The UK dentistry sector is likely to see further consolidation, but valuations could fall and deals will need to be restructured to reapportion risk as the sector emerges from lockdown.
Speaking at LaingBuisson’s Dental & Covid webinar today, Portman Dental Care founder and CEO Sam Waley-Cohen said there would be a range of outcomes depending on the quality of practices, but warned that those at the bottom end could see their valuations as much as halve as the Covid-19 pandemic takes its toll on margins and investor appetite.
‘The best practices will hold up but [valuations] will come off meaningfully and that means that the very, very best practices will be talking more like [EBITDA multiples] in the high fives and low sixes. Other practices will be well below that, which is truly where the market was before the weight of capital driven by private equity came in,’ he said.
According to Waley-Cohen, valuations were beginning to dip before the pandemic as high leverage and performance issues curtailed the buy and build strategies of some of Europe’s biggest providers.
‘There are going to be winners and losers and some groups are going to come out brilliantly…but I think for the time being, the thesis that putting groups of practices together is easy-peasy and that anyone can do it is probably quite challenged,’ he said.

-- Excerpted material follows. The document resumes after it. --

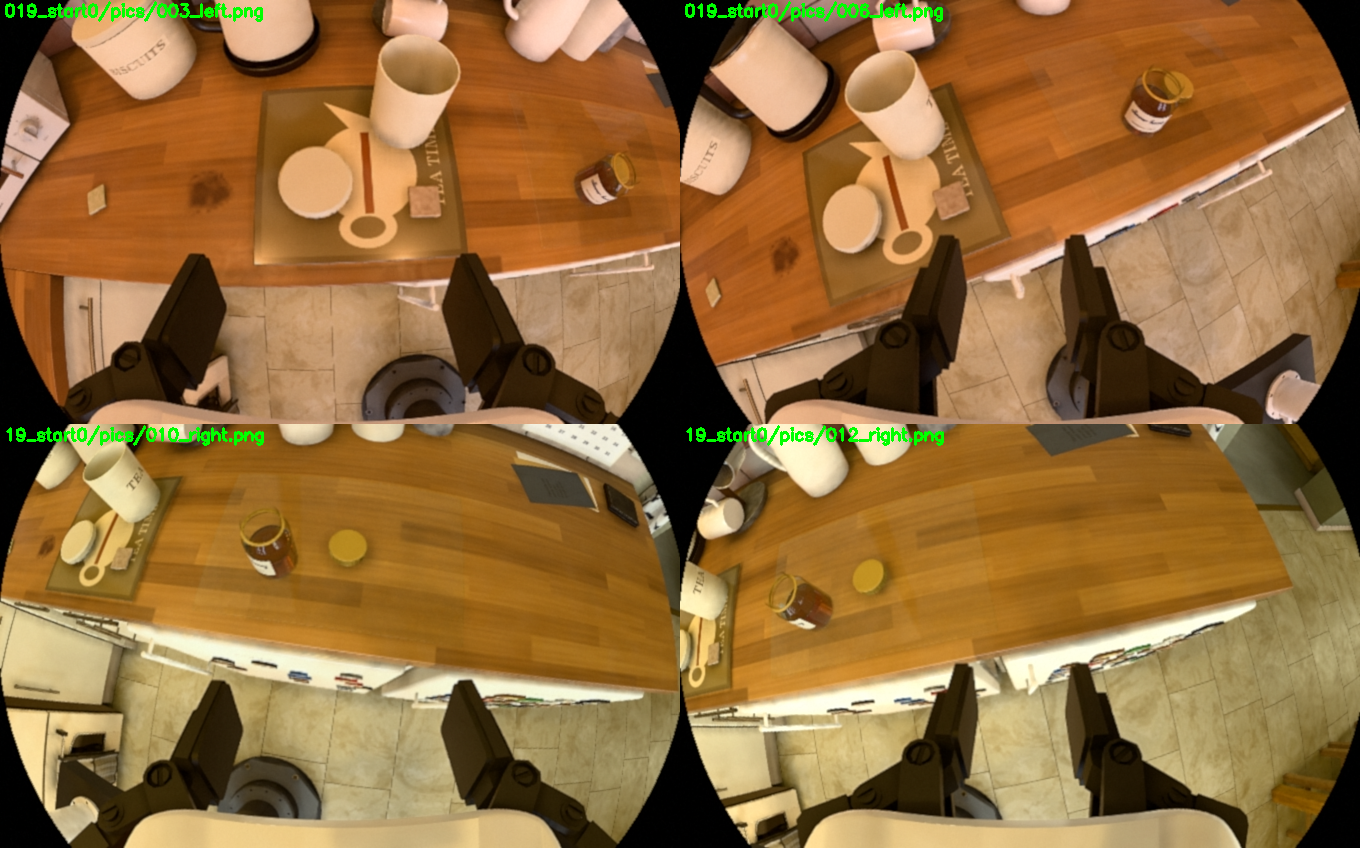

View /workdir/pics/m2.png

Waley-Cohen said Portman is one of the few large groups still active on the buy-side.
‘We know right now that the market has changed dramatically and that’s probably best exemplified by the fact that to my understanding there is no other group purchasing at the moment – some were public about that pre-corona, some have been less public about that, but that is the reality of where they are post-corona and that will have big changes in terms of the demand side,’ he said.
Ian Gordon, managing director Alpha Vitality and group NHS Lead at Riverdale Healthcare, agreed that potential buyers would be scrutinising deals more closely as the pandemic continues to pose a significant risk to practice income.
He told the webinar that buy and build would remain the mainstay of many private equity-backed dentistry businesses, but that acquisitions would need to be restructured to allow pipeline deals to go ahead.
‘Deferred income and more linking of any earn out to EBITDA may be the way forward so that if the concern for the enquirer is that the market doesn’t pick up or that costs remain high and margins are squeezed that that is built into the deal, he said. ‘Equally, from the seller’s perspective…what if it isn’t as bad as that and they are selling too low? Maybe the deal needs to be restructured so there’s an upside for those people as well and that’s the sort of approach I would like to look at – a sharing of risk and a sharing of opportunity in the deal.’
Waley-Cohen said he expected to see a shift from pre-pandemic deal terms where there had been a weakening of ancillary clauses to a position where deferred consideration is used to share performance risk.
‘In terms of Portman, we are very long-term players…we see ourselves being here for at least another decade, so we are very active in the market. We’ve always looked to bring on really good practices that share a vision and are forward leaning and who want to embrace change, so I see tremendous opportunities – not necessarily in the immediate term but in the medium term,’ he said.
A straw poll of the 500-plus ‘virtual’ delegates attending the webinar, found that almost half (48%) expected valuations to stabilise within 12 months. Just under a fifth believed it would take less than six months while the remaining 33% expected it to take two years for the market to settle.
According to Helen Wong MBE, partner at event sponsor Charles Russell Speechlys, valuations are difficult to estimate going forward but recent research from commercial real estate agency Christie & Co suggested they could bounce back over the next six to 12 months.
‘I believe there is actually still value in practices and while we cannot really compare the recession in the 2007 era, in actual fact during that time dentistry maintained its value, not only maintained but it increased and was buoyant,’ she said.
Wong told the webinar that despite the closure of dental services during the pandemic, most banks are still funding acquisitions and enquiries from buyers continued during lockdown.
She added that buyers are looking for an additional layer of work on top of due diligence around specific Covid-19 risks and in some cases, specific indemnity against that risk to mitigate issues that might arise from the pandemic.
‘The biggest fear is if there is a second wave and what happens then so what I’m advising my clients to do is have a contingency plan in place,’ she said.
However, she added: ‘Sooner or later we have to go back to business but how do we have that contingency plan. It really is going to be survival of the fittest. If you’re a strong business you will get through it. It might not be as profitable, but you will get through it and there will always be business to be done.’